12th November 2015

A three member delegation from CEPS is attending a workshop in Pretoria South Africa, on increasing states capacity for reporting under the Protocol to the African Charter on Human and Peoples Rights on the Rights of Women in Africa.

CEPS is being represented by Gender, Rights and Governance Commissioner Mrs Monica Servina, CEPS Secretary Mrs Marie-Nella Azemia and CEPS Communication & Membership Manager Ms Tessa Henderson.

The workshop is being organised by the Centre for Human Rights of the University of Pretoria.

The state reporting process is viewed as a fundamental component in monitoring the implementation of the Protocol to the African Charter on Human and Peoples Rights on the Rights of Women in Africa (Womens Protocol or Protocol). Article 26 of the Protocol obligates States parties to indicate legislative and other measures undertaken towards the full realisation of the rights enshrined in the Protocol in their periodic reports submitted to the African Commission on Human and Peoples Rights (ACHPR) under the African Charter.

 

Civil society plays an active role during the report writing process as it not only invited for the consultation process, but also during the writing and validation of the report.

 

State reporting serves a number of important functions including but not limited to: stock-taking of measures undertaken by States parties towards compliance with their obligations under the Protocol; identifying problems and obstacles to full implementation of the Protocol and providing an opportunity for constructive engagement with the African Commission on Human and Peoples Rights in order that States parties may benefit from their concrete recommendations.

 

In 2009 the ACHPR adopted Guidelines on State Reporting under the Protocol to the African Charter on Human and Peoples Rights on the Rights of Women in Africa.
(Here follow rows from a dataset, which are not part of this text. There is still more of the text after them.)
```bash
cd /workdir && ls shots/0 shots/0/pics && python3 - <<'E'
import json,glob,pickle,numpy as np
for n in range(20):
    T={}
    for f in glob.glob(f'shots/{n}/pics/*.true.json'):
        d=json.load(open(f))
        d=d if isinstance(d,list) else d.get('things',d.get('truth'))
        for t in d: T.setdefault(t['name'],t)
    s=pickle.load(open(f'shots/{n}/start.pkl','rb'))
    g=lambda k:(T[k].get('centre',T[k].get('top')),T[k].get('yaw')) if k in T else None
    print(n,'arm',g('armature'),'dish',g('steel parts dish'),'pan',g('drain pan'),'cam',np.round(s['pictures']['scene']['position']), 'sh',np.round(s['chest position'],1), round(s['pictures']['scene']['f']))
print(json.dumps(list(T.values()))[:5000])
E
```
These Guidelines are being disseminated at this workshop and is also being reviewed in order that the participants may familiarise themselves with the Guidelines in order to take steps to meet their reporting obligations under the Protocol.

 

Present at the workshop is Commissioner Soyata Maiga, Special Rapporteur on the Rights of Women in Africa and Member, African Commission on Human and Peoples’ Rights.

 

At this morning’s sessions Commissioner Maiga spoke of the role of civil society and national human rights institutions in the state reporting process.

 

Seychelles submitted its report to the commission in 2004, which in fact was a ten year report. Countries are required to submit reports every two years. This means that the Seychelles has missed on submitting 5 reports in total, since joining the African Union in 1992.